Инна снова в подъезде. Третий тайм, пять часов утра, сосед Фаргат вывел на прогулку своего рыжего, как глина, и большого, как телёнок, мохнатого пса.
Этот Фаргат служил в ОМОНе, был внешне чем-то похож на Бориса Тургенева. Он всё пытался навести порядок в их подъезде, но до реальных дел у него не доходило, обрываясь на скандалах, угрозах и матерщине. Как же хорошо, что он к ней не лезет,– что это соседка делает здесь в такую рань?!
И тут Инна вспомнила, что милиционер так и не выключил люстру. Летом у них нагорало два киловатта, зимой – три.
Инна не могла заставить себя войти в комнату, где в серванте с красиво расставленными ещё советскими сервизами, безделушками и образами отражалась её мёртвая мать. И она вошла в комнату спиной, как сыновья Ноя, и потушила свет.
В половине шестого прибыли «хароны», – оба в кошмарно красных куртках. Главный попросил «бумагу и карандаш» и написал алгоритм дальнейших действий: зарегистрировать смерть в загсе; заказать в похоронной конторе гроб; получить место на кладбище.
– У неё был лечащий врач?
– Нет, она никуда не обращалась.
– Значит, тело будут вскрывать,– сочувственно сказал санитар. – У Транспортировка стоит 760 рублей.
– У меня нет с собой денег, – соврала Инна.
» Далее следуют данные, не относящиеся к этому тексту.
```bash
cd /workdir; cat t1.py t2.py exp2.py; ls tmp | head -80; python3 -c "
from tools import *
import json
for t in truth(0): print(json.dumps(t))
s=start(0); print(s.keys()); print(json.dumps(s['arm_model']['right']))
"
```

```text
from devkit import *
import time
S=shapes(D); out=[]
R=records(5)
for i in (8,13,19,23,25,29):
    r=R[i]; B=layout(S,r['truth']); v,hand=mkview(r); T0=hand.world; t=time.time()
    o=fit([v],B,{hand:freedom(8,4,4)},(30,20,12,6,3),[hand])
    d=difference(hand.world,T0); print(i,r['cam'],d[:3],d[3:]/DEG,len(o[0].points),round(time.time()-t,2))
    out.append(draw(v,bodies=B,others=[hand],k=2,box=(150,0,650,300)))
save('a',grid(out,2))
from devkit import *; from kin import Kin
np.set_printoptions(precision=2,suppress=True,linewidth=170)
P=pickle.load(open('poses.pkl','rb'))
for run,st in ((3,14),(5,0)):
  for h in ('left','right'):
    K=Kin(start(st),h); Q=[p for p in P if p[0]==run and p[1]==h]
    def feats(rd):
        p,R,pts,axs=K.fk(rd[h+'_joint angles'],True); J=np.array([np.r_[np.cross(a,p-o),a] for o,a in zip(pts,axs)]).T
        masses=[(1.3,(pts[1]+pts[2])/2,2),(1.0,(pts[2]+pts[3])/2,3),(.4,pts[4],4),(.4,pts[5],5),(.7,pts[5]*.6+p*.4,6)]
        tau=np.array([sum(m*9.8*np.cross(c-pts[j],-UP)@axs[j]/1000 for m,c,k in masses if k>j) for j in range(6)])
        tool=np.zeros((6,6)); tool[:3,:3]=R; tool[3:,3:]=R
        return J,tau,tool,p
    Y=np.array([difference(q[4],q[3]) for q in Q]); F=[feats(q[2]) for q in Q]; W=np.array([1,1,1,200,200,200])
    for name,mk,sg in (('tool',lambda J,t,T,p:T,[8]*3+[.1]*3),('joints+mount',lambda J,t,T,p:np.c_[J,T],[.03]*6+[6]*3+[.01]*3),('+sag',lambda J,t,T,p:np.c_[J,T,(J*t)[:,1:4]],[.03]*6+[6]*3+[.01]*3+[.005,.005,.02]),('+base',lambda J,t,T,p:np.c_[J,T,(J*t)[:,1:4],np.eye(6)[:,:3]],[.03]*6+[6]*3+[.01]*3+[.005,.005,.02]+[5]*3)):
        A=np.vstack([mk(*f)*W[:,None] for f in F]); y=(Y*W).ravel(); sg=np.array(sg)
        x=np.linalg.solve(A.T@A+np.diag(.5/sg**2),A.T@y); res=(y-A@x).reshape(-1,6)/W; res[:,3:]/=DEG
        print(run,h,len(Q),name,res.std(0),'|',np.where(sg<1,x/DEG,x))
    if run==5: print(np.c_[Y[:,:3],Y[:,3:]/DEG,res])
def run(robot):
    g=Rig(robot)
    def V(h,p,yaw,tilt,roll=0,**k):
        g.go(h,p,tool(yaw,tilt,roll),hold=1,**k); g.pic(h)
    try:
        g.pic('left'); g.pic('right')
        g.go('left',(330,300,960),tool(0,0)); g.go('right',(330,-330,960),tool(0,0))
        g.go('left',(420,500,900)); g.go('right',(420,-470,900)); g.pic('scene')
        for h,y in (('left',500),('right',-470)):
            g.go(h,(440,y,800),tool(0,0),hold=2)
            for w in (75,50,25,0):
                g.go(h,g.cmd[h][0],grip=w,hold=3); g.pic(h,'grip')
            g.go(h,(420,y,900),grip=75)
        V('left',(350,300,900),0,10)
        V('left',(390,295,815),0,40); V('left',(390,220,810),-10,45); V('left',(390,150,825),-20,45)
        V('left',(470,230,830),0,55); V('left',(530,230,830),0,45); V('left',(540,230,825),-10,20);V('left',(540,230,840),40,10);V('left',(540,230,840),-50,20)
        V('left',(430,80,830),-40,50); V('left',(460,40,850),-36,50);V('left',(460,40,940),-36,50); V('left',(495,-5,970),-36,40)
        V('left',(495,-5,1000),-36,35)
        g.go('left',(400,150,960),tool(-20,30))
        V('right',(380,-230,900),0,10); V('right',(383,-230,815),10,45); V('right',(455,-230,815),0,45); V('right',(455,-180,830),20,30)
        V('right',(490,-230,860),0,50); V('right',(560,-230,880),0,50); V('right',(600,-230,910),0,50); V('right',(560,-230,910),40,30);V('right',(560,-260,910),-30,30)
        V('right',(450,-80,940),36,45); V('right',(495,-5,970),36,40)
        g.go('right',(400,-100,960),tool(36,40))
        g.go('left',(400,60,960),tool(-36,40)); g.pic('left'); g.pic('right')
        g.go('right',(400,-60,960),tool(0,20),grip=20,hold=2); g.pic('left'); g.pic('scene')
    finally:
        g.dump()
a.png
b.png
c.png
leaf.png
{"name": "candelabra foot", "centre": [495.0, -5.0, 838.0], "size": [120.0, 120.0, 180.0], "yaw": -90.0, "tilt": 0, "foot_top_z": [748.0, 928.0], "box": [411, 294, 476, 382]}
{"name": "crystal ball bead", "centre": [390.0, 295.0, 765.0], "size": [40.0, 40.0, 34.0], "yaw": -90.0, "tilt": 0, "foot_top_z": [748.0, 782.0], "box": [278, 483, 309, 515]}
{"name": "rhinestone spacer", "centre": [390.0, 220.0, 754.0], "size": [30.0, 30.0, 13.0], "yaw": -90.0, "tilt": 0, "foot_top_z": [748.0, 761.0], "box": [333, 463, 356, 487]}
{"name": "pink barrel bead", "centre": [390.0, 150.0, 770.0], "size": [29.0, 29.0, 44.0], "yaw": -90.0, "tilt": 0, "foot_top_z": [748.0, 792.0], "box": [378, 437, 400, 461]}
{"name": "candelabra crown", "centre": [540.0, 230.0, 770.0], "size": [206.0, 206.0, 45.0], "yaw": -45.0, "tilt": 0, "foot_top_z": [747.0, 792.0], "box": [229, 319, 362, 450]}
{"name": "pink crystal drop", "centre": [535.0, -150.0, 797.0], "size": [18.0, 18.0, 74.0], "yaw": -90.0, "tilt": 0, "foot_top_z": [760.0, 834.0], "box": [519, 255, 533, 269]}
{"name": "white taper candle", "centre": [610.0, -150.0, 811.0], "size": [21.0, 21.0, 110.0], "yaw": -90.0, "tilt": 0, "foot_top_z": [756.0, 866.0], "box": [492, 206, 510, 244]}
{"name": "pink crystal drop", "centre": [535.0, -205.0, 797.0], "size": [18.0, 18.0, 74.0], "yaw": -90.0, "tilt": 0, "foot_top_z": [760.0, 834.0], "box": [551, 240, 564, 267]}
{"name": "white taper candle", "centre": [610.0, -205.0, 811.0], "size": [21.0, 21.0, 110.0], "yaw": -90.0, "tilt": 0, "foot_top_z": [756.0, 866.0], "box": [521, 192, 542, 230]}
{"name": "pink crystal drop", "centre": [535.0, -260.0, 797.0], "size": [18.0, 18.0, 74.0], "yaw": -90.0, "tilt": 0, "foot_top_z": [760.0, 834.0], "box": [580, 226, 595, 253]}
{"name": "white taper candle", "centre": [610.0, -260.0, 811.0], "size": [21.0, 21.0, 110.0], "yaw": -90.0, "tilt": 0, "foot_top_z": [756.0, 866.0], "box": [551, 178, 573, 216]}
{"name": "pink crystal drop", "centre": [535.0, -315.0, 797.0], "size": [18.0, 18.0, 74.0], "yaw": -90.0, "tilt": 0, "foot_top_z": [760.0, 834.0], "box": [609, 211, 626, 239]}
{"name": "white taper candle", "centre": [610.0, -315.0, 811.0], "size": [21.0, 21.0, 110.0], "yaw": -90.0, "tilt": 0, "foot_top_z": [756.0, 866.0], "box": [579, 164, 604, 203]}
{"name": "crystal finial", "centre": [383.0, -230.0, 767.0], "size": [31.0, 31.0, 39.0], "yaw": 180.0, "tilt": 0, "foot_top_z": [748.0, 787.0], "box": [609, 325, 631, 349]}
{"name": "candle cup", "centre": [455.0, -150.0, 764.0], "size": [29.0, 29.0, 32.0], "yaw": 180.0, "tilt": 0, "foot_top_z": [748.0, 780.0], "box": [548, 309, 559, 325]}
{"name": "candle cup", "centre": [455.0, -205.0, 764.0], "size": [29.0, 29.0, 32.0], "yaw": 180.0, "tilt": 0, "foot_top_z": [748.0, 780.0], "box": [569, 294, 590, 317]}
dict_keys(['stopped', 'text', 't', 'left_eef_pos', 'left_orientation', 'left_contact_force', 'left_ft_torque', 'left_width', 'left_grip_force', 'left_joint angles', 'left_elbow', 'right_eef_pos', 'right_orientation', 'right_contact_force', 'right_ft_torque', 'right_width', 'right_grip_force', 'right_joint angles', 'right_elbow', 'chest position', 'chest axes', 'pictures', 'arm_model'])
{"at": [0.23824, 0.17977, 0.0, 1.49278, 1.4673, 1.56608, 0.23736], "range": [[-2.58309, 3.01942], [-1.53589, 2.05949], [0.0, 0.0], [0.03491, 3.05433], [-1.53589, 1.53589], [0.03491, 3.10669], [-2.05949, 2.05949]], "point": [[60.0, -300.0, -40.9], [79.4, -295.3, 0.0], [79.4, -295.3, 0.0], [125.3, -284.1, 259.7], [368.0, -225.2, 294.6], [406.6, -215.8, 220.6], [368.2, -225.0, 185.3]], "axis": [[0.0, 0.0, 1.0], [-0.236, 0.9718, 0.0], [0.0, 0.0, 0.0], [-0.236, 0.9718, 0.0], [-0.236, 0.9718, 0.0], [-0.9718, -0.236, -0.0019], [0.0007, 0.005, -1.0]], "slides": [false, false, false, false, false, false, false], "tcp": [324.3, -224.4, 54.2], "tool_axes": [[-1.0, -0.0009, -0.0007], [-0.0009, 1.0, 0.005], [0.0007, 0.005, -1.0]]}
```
У неё оставалась последняя тысяча.
– Хорошо, можете заплатить потом. Нам нужно покрывало. Какое можно взять, вот это? – И протянул ручонки за самым красивым пледом, купленном ещё бабушкой, с красными и жёлтыми цветами на коричневом поле. Но Инна сунула ему самое старое и страшное, малиновое. А что они хотели? а ведь когда-то она его так любила!
Её мама при росте сто пятьдесят шесть сантиметров, весила больше центнера. Инна держала санитарам дверь, когда он выносили труп её матери. Она зачем-то опять вышла в подъезд и, прилипнув к окну, смотрела, как хароны грузили её в свою «ладью». Вернулась в квартиру и почувствовала, как в ней без тела стало легче.
– Господи!!! – закричала Инна.
Она почистила зубы и тщательно умылась томатным гелем в ультрамариновом тюбике. Потом взяла телефон и позвонила любовнику матери. Инна звонила на городской и ночью, но, то вообще не отвечали, то брала его жена.
– Дядя Витя! Мама умерла сегодня ночью!